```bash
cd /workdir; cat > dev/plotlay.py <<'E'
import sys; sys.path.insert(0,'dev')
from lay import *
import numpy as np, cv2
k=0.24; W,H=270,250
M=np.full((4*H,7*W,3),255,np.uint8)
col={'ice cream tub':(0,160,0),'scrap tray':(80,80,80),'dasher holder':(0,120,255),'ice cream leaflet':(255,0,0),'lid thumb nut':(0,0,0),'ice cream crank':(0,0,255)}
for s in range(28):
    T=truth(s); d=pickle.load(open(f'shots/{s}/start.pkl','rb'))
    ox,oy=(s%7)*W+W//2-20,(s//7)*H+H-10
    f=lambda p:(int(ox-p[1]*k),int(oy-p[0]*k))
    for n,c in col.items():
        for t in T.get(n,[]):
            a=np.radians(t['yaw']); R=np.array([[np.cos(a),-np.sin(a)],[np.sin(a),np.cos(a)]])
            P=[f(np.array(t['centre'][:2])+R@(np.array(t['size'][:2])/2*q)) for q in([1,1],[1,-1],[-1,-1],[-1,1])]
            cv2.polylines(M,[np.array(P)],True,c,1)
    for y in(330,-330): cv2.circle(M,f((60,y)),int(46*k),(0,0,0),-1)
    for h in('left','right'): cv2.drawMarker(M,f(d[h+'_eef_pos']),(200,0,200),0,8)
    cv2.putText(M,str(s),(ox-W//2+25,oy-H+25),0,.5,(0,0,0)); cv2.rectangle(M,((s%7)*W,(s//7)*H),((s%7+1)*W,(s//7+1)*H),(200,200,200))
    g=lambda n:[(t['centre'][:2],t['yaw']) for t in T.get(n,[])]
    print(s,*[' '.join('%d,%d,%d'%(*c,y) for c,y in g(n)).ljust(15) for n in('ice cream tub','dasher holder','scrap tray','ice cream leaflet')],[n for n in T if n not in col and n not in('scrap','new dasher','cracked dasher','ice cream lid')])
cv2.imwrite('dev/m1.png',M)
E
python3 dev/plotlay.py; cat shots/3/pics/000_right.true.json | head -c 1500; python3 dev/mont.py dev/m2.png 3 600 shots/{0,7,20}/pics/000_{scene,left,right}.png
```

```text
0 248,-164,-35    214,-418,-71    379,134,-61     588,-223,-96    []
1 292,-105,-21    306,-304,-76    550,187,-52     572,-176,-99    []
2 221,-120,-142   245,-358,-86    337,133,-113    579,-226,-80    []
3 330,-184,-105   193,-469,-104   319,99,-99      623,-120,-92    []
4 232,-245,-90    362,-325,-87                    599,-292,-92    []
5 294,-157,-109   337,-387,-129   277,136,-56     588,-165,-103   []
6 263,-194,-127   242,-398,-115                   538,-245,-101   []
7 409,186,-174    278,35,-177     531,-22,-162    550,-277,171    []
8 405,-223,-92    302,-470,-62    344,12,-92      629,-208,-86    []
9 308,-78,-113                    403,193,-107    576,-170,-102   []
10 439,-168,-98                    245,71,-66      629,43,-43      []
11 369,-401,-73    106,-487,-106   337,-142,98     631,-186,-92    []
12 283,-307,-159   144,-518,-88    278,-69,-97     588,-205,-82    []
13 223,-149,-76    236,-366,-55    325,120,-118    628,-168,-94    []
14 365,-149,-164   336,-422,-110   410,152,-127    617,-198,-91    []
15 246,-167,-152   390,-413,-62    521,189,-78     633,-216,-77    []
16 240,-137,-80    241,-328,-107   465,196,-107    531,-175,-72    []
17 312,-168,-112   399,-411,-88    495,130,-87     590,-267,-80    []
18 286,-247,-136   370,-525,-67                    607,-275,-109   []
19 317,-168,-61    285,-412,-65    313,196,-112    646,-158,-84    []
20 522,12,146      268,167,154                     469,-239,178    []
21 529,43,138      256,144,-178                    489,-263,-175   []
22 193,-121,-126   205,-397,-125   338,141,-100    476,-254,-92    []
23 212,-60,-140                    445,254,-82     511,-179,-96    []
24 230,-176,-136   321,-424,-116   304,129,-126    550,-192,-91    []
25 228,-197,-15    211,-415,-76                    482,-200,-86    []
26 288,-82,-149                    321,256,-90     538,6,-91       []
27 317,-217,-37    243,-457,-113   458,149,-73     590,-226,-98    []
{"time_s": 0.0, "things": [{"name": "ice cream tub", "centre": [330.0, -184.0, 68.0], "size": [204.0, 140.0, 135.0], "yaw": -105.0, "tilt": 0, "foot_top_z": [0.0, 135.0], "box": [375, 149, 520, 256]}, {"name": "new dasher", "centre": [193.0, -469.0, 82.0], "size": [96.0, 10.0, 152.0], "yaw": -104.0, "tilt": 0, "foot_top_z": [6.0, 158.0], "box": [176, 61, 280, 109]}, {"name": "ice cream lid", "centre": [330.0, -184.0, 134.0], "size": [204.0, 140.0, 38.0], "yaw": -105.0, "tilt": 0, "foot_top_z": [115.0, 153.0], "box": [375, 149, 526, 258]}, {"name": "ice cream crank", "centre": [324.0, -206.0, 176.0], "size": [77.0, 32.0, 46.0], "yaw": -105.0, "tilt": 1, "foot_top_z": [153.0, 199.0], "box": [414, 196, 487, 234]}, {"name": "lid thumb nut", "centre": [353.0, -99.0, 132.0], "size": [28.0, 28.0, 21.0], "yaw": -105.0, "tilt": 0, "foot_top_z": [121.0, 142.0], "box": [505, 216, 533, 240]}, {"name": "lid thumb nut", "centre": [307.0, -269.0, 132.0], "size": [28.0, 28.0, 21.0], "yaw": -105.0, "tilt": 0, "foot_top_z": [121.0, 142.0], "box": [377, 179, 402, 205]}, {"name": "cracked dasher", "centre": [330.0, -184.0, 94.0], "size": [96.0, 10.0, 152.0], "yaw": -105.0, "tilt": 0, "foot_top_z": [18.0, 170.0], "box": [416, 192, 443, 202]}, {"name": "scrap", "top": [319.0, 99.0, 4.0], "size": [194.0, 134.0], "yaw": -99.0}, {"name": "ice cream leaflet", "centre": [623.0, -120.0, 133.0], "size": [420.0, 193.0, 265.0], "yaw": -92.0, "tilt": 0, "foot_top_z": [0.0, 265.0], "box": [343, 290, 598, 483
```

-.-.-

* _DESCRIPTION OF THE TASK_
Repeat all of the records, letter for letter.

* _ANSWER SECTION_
```bash
cd /workdir; cat > dev/plotlay.py <<'E'
import sys; sys.path.insert(0,'dev')
from lay import *
import numpy as np, cv2
k=0.24; W,H=270,250
M=np.full((4*H,7*W,3),255,np.uint8)
col={'ice cream tub':(0,160,0),'scrap tray':(80,80,80),'dasher holder':(0,120,255),'ice cream leaflet':(255,0,0),'lid thumb nut':(0,0,0),'ice cream crank':(0,0,255)}
for s in range(28):
    T=truth(s); d=pickle.load(open(f'shots/{s}/start.pkl','rb'))
    ox,oy=(s%7)*W+W//2-20,(s//7)*H+H-10
    f=lambda p:(int(ox-p[1]*k),int(oy-p[0]*k))
    for n,c in col.items():
        for t in T.get(n,[]):
            a=np.radians(t['yaw']); R=np.array([[np.cos(a),-np.sin(a)],[np.sin(a),np.cos(a)]])
            P=[f(np.array(t['centre'][:2])+R@(np.array(t['size'][:2])/2*q)) for q in([1,1],[1,-1],[-1,-1],[-1,1])]
            cv2.polylines(M,[np.array(P)],True,c,1)
    for y in(330,-330): cv2.circle(M,f((60,y)),int(46*k),(0,0,0),-1)
    for h in('left','right'): cv2.drawMarker(M,f(d[h+'_eef_pos']),(200,0,200),0,8)
    cv2.putText(M,str(s),(ox-W//2+25,oy-H+25),0,.5,(0,0,0)); cv2.rectangle(M,((s%7)*W,(s//7)*H),((s%7+1)*W,(s//7+1)*H),(200,200,200))
    g=lambda n:[(t['centre'][:2],t['yaw']) for t in T.get(n,[])]
    print(s,*[' '.join('%d,%d,%d'%(*c,y) for c,y in g(n)).ljust(15) for n in('ice cream tub','dasher holder','scrap tray','ice cream leaflet')],[n for n in T if n not in col and n not in('scrap','new dasher','cracked dasher','ice cream lid')])
cv2.imwrite('dev/m1.png',M)
E
python3 dev/plotlay.py; cat shots/3/pics/000_right.true.json | head -c 1500; python3 dev/mont.py dev/m2.png 3 600 shots/{0,7,20}/pics/000_{scene,left,right}.png
```

```text
0 248,-164,-35    214,-418,-71    379,134,-61     588,-223,-96    []
1 292,-105,-21    306,-304,-76    550,187,-52     572,-176,-99    []
2 221,-120,-142   245,-358,-86    337,133,-113    579,-226,-80    []
3 330,-184,-105   193,-469,-104   319,99,-99      623,-120,-92    []
4 232,-245,-90    362,-325,-87                    599,-292,-92    []
5 294,-157,-109   337,-387,-129   277,136,-56     588,-165,-103   []
6 263,-194,-127   242,-398,-115                   538,-245,-101   []
7 409,186,-174    278,35,-177     531,-22,-162    550,-277,171    []
8 405,-223,-92    302,-470,-62    344,12,-92      629,-208,-86    []
9 308,-78,-113                    403,193,-107    576,-170,-102   []
10 439,-168,-98                    245,71,-66      629,43,-43      []
11 369,-401,-73    106,-487,-106   337,-142,98     631,-186,-92    []
12 283,-307,-159   144,-518,-88    278,-69,-97     588,-205,-82    []
13 223,-149,-76    236,-366,-55    325,120,-118    628,-168,-94    []
14 365,-149,-164   336,-422,-110   410,152,-127    617,-198,-91    []
15 246,-167,-152   390,-413,-62    521,189,-78     633,-216,-77    []
16 240,-137,-80    241,-328,-107   465,196,-107    531,-175,-72    []
17 312,-168,-112   399,-411,-88    495,130,-87     590,-267,-80    []
18 286,-247,-136   370,-525,-67                    607,-275,-109   []
19 317,-168,-61    285,-412,-65    313,196,-112    646,-158,-84    []
20 522,12,146      268,167,154                     469,-239,178    []
21 529,43,138      256,144,-178                    489,-263,-175   []
22 193,-121,-126   205,-397,-125   338,141,-100    476,-254,-92    []
23 212,-60,-140                    445,254,-82     511,-179,-96    []
24 230,-176,-136   321,-424,-116   304,129,-126    550,-192,-91    []
25 228,-197,-15    211,-415,-76                    482,-200,-86    []
26 288,-82,-149                    321,256,-90     538,6,-91       []
27 317,-217,-37    243,-457,-113   458,149,-73     590,-226,-98    []
{"time_s": 0.0, "things": [{"name": "ice cream tub", "centre": [330.0, -184.0, 68.0], "size": [204.0, 140.0, 135.0], "yaw": -105.0, "tilt": 0, "foot_top_z": [0.0, 135.0], "box": [375, 149, 520, 256]}, {"name": "new dasher", "centre": [193.0, -469.0, 82.0], "size": [96.0, 10.0, 152.0], "yaw": -104.0, "tilt": 0, "foot_top_z": [6.0, 158.0], "box": [176, 61, 280, 109]}, {"name": "ice cream lid", "centre": [330.0, -184.0, 134.0], "size": [204.0, 140.0, 38.0], "yaw": -105.0, "tilt": 0, "foot_top_z": [115.0, 153.0], "box": [375, 149, 526, 258]}, {"name": "ice cream crank", "centre": [324.0, -206.0, 176.0], "size": [77.0, 32.0, 46.0], "yaw": -105.0, "tilt": 1, "foot_top_z": [153.0, 199.0], "box": [414, 196, 487, 234]}, {"name": "lid thumb nut", "centre": [353.0, -99.0, 132.0], "size": [28.0, 28.0, 21.0], "yaw": -105.0, "tilt": 0, "foot_top_z": [121.0, 142.0], "box": [505, 216, 533, 240]}, {"name": "lid thumb nut", "centre": [307.0, -269.0, 132.0], "size": [28.0, 28.0, 21.0], "yaw": -105.0, "tilt": 0, "foot_top_z": [121.0, 142.0], "box": [377, 179, 402, 205]}, {"name": "cracked dasher", "centre": [330.0, -184.0, 94.0], "size": [96.0, 10.0, 152.0], "yaw": -105.0, "tilt": 0, "foot_top_z": [18.0, 170.0], "box": [416, 192, 443, 202]}, {"name": "scrap", "top": [319.0, 99.0, 4.0], "size": [194.0, 134.0], "yaw": -99.0}, {"name": "ice cream leaflet", "centre": [623.0, -120.0, 133.0], "size": [420.0, 193.0, 265.0], "yaw": -92.0, "tilt": 0, "foot_top_z": [0.0, 265.0], "box": [343, 290, 598, 483
```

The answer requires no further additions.